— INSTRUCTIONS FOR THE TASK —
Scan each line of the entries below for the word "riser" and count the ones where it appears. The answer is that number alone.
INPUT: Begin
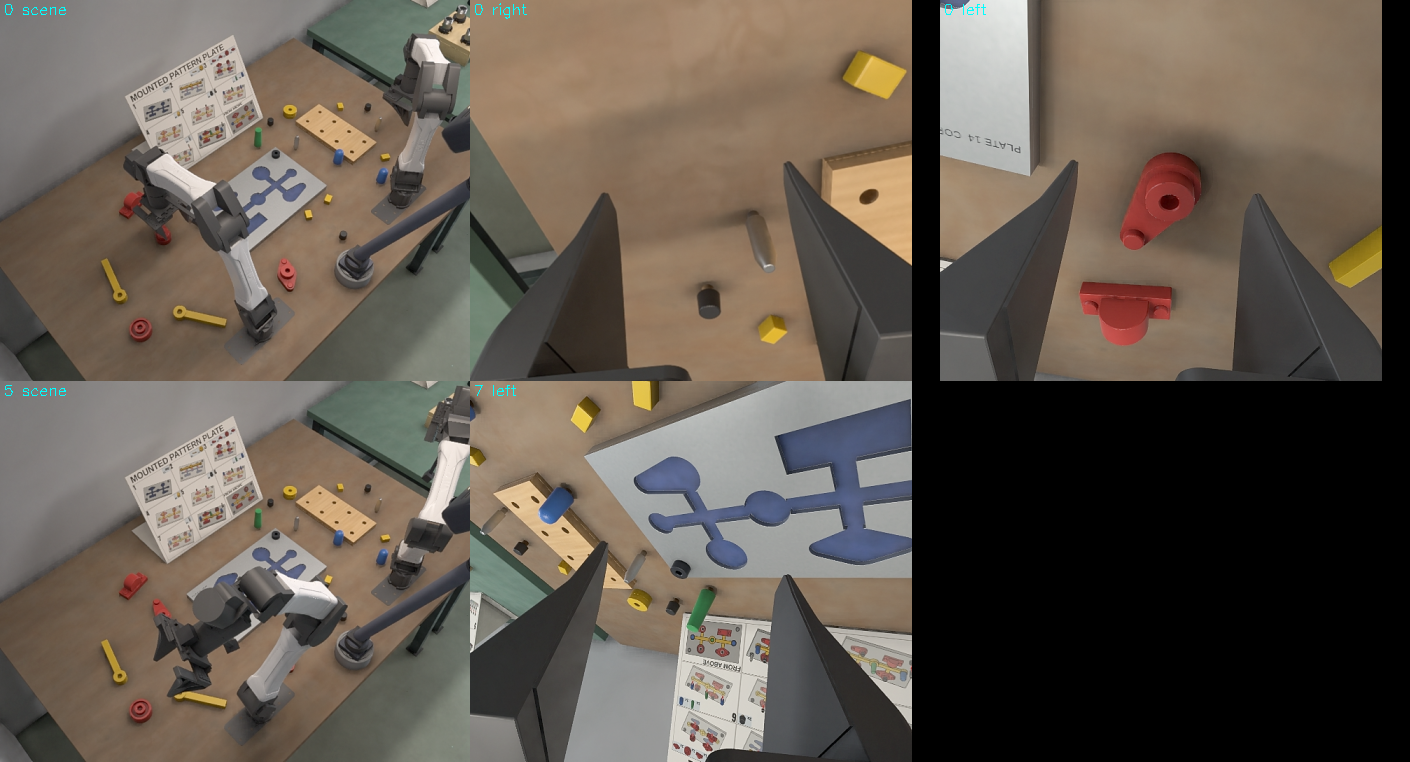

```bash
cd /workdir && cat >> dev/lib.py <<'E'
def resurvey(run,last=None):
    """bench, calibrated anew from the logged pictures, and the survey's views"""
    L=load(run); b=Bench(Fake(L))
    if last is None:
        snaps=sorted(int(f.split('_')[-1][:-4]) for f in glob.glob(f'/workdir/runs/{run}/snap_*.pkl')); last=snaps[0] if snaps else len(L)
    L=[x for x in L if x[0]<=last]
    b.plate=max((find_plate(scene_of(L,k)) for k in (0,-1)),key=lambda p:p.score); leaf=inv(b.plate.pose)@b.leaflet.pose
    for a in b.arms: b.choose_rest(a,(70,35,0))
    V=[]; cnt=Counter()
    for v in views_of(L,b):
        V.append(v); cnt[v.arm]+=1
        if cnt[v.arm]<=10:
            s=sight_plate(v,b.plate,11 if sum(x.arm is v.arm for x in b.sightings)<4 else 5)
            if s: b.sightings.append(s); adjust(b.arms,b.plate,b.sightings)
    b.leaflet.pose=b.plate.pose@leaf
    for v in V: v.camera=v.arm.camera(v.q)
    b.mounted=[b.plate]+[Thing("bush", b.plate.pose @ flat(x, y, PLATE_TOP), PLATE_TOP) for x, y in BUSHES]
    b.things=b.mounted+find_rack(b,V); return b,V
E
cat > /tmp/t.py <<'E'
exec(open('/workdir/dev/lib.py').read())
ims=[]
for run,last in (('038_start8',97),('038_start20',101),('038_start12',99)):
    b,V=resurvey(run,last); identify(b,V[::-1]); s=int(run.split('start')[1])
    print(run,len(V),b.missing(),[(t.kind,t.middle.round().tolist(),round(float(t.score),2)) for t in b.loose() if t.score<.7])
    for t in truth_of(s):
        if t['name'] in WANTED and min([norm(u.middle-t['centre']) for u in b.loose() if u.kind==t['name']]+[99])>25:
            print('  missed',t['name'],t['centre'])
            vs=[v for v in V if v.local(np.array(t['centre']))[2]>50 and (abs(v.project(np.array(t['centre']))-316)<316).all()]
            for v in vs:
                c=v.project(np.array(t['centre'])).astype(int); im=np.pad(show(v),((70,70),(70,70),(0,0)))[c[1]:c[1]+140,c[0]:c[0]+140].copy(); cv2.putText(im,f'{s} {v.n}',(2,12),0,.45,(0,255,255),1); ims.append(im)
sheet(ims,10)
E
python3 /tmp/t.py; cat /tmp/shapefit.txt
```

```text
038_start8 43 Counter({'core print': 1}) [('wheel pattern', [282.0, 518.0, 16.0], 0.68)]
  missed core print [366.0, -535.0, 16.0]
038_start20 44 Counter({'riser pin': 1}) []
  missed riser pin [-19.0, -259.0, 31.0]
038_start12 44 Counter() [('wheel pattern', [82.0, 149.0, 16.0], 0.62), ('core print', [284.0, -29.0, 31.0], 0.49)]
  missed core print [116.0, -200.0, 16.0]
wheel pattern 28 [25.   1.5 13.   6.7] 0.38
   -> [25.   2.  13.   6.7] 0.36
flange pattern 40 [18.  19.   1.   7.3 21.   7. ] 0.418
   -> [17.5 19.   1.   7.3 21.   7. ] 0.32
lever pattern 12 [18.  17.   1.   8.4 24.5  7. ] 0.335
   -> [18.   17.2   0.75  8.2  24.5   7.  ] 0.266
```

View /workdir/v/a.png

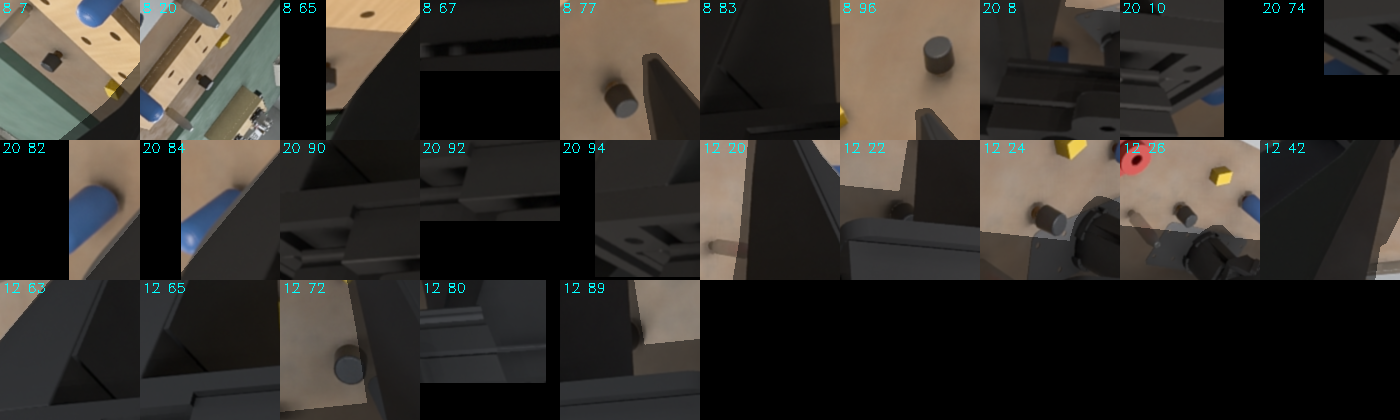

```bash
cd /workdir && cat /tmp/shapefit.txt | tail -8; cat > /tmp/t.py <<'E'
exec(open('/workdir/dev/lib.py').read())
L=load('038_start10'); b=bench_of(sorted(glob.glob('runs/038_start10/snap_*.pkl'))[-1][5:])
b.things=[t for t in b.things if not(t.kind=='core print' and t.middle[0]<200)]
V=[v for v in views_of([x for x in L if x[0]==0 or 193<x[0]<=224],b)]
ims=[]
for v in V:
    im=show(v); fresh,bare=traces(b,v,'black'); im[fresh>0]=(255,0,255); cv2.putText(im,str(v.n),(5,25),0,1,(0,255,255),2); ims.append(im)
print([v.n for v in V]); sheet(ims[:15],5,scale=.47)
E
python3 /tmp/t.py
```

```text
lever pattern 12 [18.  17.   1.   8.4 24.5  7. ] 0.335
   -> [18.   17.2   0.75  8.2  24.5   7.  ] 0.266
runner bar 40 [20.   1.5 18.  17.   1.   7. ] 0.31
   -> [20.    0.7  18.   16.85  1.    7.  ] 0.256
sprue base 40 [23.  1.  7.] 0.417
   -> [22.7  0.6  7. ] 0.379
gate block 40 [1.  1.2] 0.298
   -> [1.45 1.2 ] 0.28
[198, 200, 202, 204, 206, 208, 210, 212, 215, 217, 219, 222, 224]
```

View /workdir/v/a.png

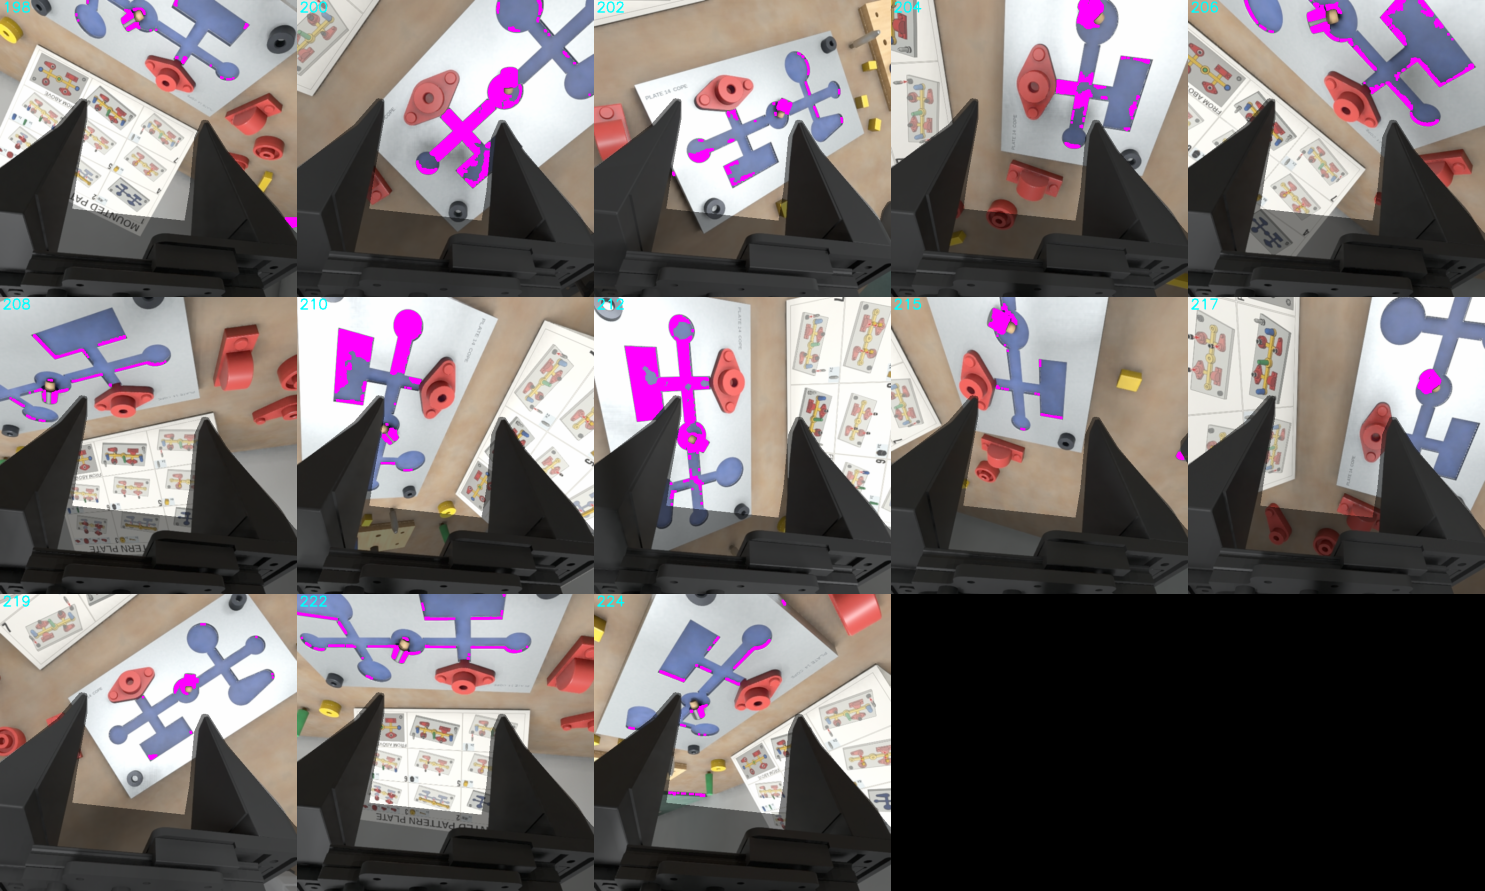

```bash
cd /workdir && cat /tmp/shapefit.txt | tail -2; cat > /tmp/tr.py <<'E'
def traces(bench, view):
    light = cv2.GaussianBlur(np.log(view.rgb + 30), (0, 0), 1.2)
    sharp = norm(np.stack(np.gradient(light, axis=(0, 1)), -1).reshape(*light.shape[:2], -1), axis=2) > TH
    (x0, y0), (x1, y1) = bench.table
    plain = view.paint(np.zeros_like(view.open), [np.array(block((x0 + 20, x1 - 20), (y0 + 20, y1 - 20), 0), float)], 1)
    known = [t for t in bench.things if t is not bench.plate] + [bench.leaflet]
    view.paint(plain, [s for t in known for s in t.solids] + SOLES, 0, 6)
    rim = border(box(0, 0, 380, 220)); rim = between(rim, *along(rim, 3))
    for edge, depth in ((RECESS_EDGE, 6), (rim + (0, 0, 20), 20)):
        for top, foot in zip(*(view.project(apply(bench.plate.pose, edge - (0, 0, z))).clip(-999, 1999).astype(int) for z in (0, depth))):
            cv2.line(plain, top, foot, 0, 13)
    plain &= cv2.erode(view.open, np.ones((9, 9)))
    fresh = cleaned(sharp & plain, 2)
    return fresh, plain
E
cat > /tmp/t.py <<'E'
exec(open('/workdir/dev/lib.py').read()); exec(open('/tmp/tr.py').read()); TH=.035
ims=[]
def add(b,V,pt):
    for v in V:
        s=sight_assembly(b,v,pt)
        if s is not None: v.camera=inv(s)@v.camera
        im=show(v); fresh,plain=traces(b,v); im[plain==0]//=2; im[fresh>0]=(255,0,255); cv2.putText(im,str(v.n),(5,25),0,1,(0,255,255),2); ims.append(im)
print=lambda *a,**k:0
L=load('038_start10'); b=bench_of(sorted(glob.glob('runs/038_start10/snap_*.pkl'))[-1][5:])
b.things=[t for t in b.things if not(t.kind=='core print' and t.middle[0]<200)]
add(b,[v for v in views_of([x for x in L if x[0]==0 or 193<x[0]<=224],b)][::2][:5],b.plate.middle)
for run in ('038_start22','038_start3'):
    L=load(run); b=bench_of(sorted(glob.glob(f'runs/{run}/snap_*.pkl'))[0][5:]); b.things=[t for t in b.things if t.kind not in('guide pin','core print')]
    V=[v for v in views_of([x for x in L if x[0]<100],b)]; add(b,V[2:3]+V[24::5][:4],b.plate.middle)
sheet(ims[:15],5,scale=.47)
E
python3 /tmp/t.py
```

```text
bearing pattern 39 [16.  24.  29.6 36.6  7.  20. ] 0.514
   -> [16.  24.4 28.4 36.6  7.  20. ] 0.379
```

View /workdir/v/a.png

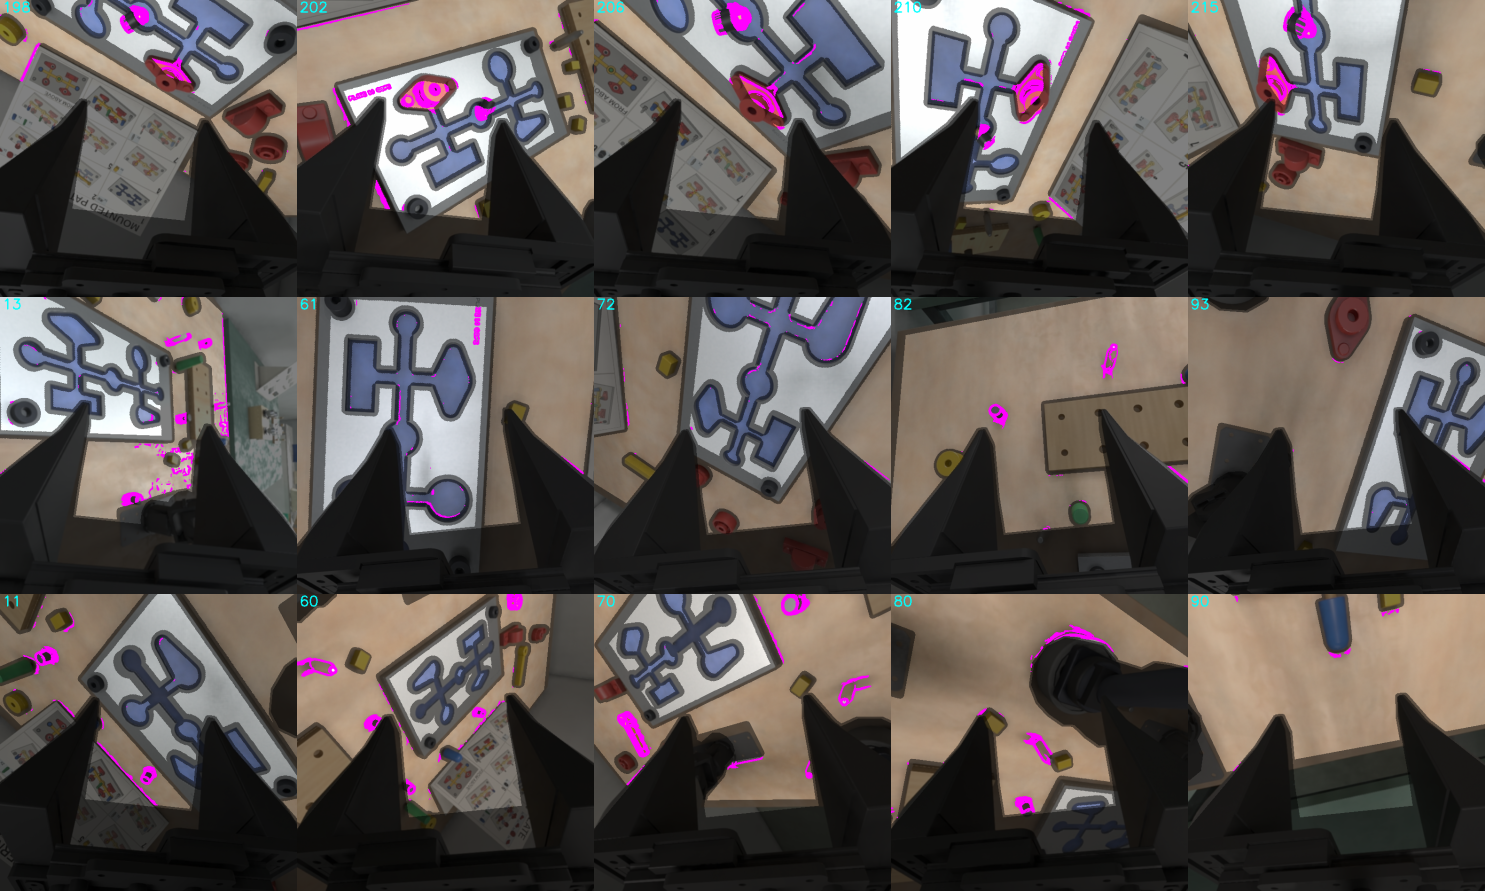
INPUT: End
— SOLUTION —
2